I checked this process but installing CDT on a machine within the domain and deploying clients on "HostName of Machines’ or IP addresses. it is getting failed. Might be user authentication does not work after providing the domain credentials.
Might be this issue because Assets are not yet discovered in Bigfix console.
It sounds like you have an access issue on the targeted computers. According to the documentation, you need to ensure the following on the targets.
You must be logged in with a domain administrator account with all necessary permissions (or any admin account with full local admin permissions on the computers you wish to deploy to)
You must type in the domain administrator password after you choose to deploy the BigFix Clients
The remote computers you wish to deploy to must be Windows, 2000, XP, 2003 Server, Vista, 7, Server 2008, or Server 2008 R2
The remote computers you wish to deploy to must have the following services running:
Workstation
Server
Net Logon
Remote Registry
The remote computers you wish to deploy to must have ‘File and Print sharing’ enabled
Port 445 must not be blocked by a firewall. The predefined rule in the Windows firewall for this port is Netlogon Service (NP-In)

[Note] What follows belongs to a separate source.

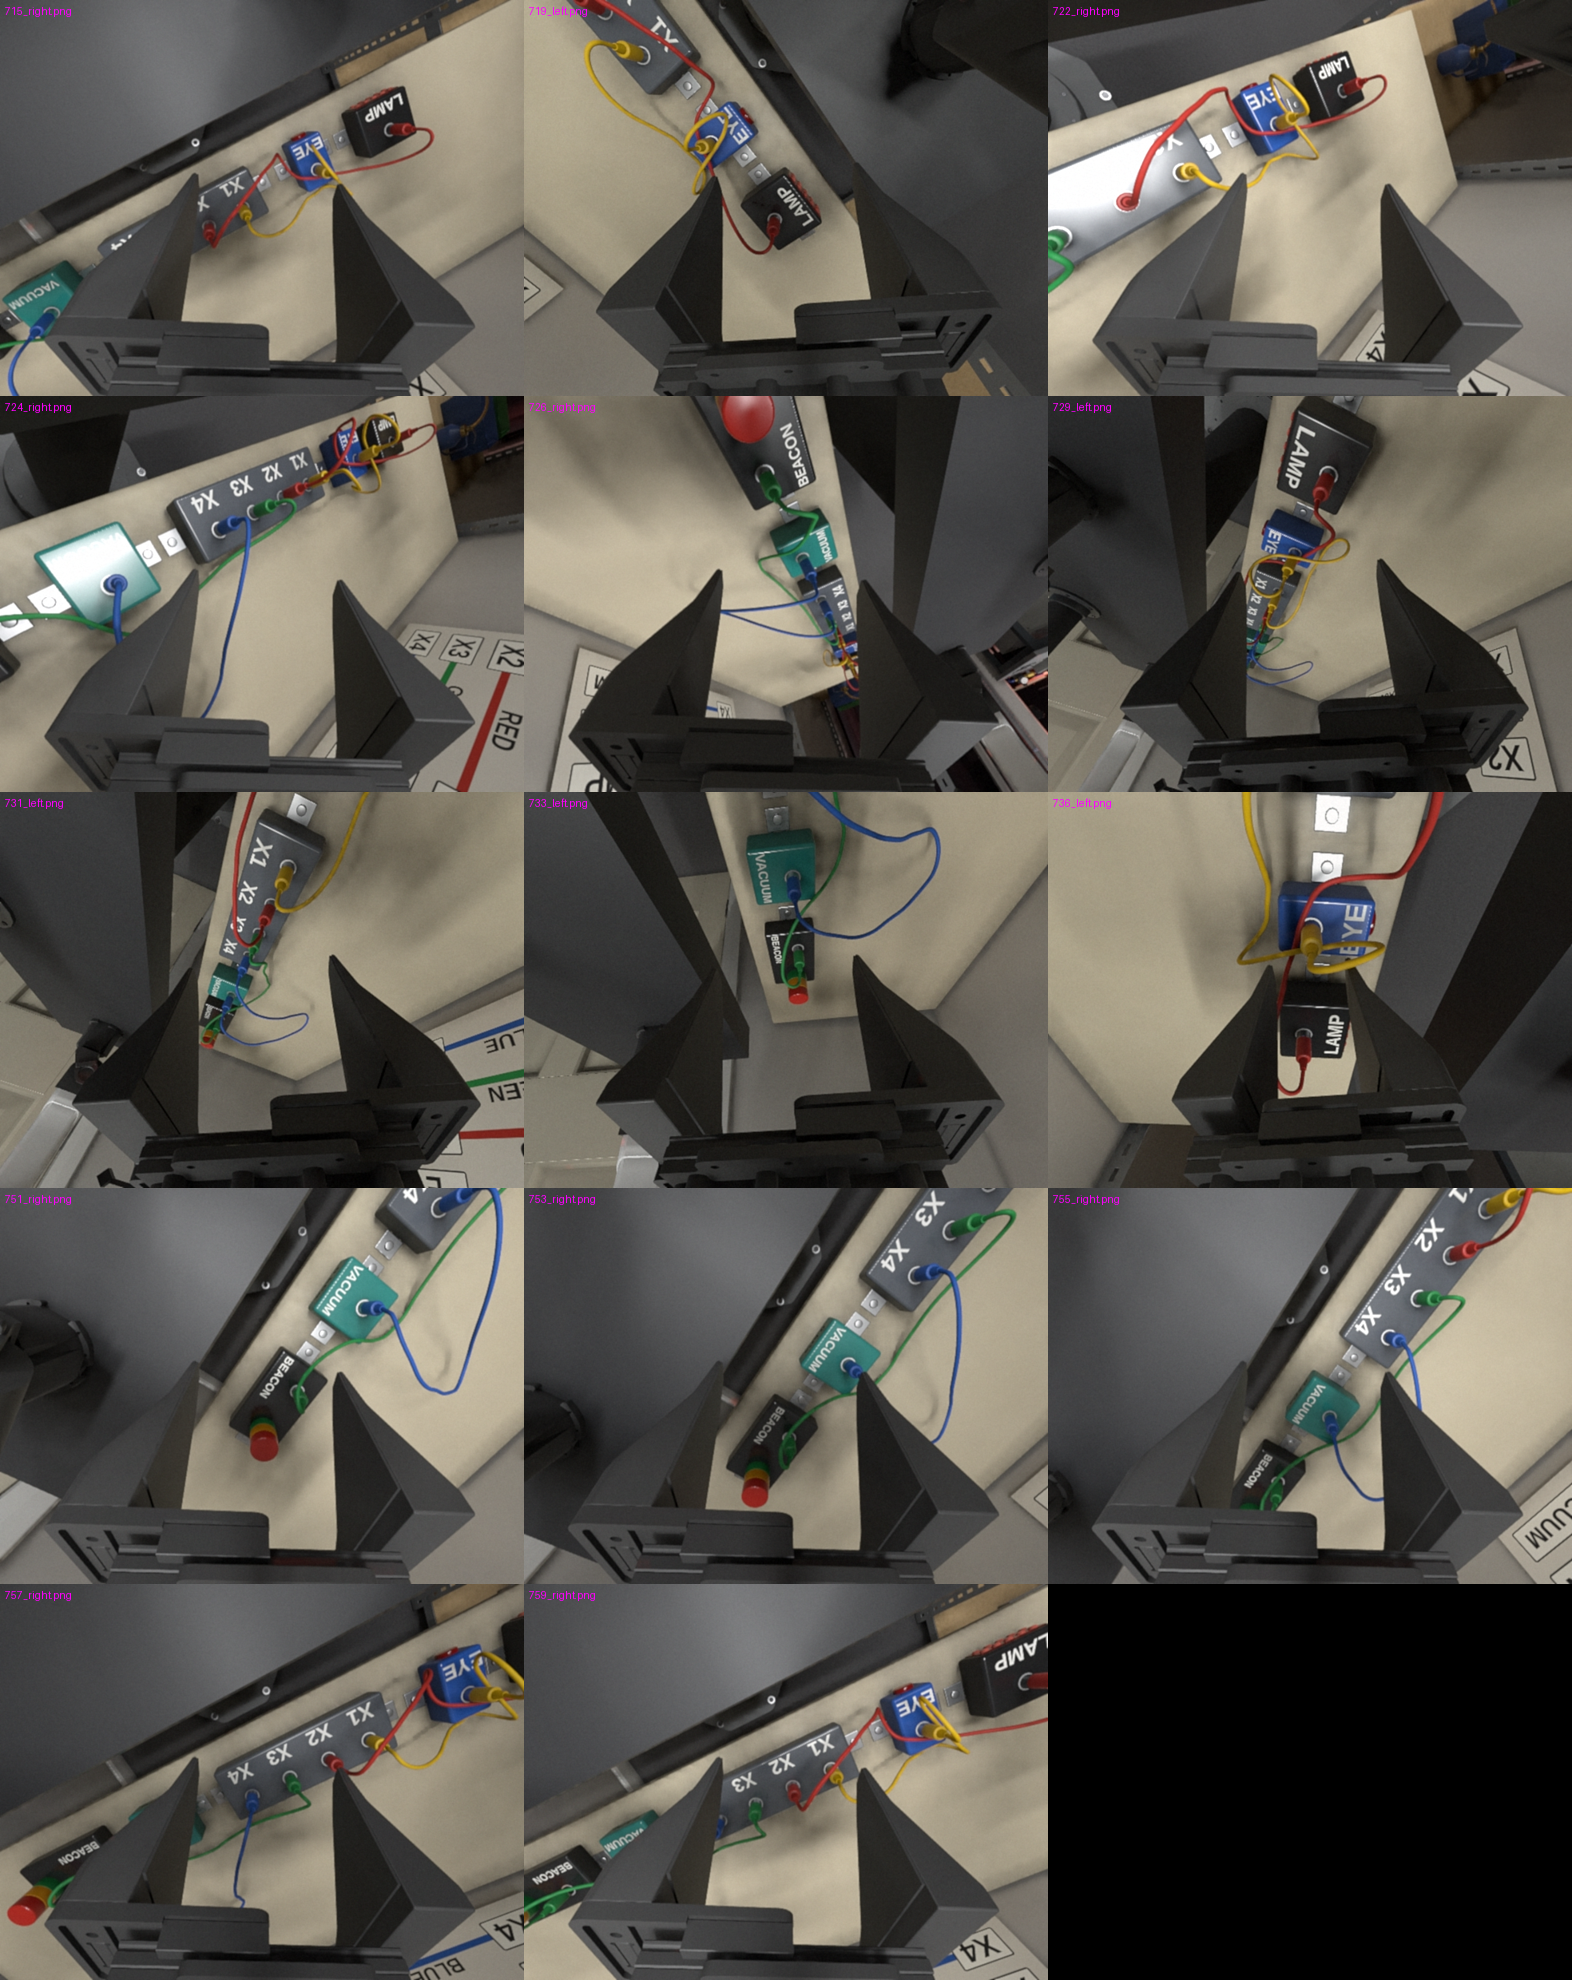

The remote computers you wish to deploy to must be reachable using windows RPC protocols. Note: The deploy tool will not work if there is a firewall blocking traffic between you and the remote computer or if the remote computer has a personal firewall blocking traffic. Also take note that by default, RPC utilizes port 135 as well as a random port above 1024. If you are using a firewall you may want to look into configuring the RPC port to a specific port number so that you can lock it down and allow traffic across that port without opening the firewall completely (see: http://support.microsoft.com/kb/154596). RPC can utilize TCP or UDP ports so you should allow for both. The IEM Client deploy tool itself does not make use of any other ports beyond what RPC utilizes. Once the IEM Client has been installed it will use whichever port you have specified for your license (TCP/UDP 52311 by default)
You cannot have any network or security policies in place that would prevent the application from connecting to the remote computer and running a service that will use the domain administrator credentials to copy files from a shared location and run them locally on the computer.
A little rusty and not official, but from what I remember being told by a 3rd party:
The remote installation service connects to the remote system as an Administrator, creates a temporary folder, uploads binaries, configurations and script files to the endpoint, and then creates a scheduled task to install BigFix.
If any of those are blocked, the install will fail. Which is what we were seeing.
Again, this was years ago. If there is an updated mechanism, I have not tried it.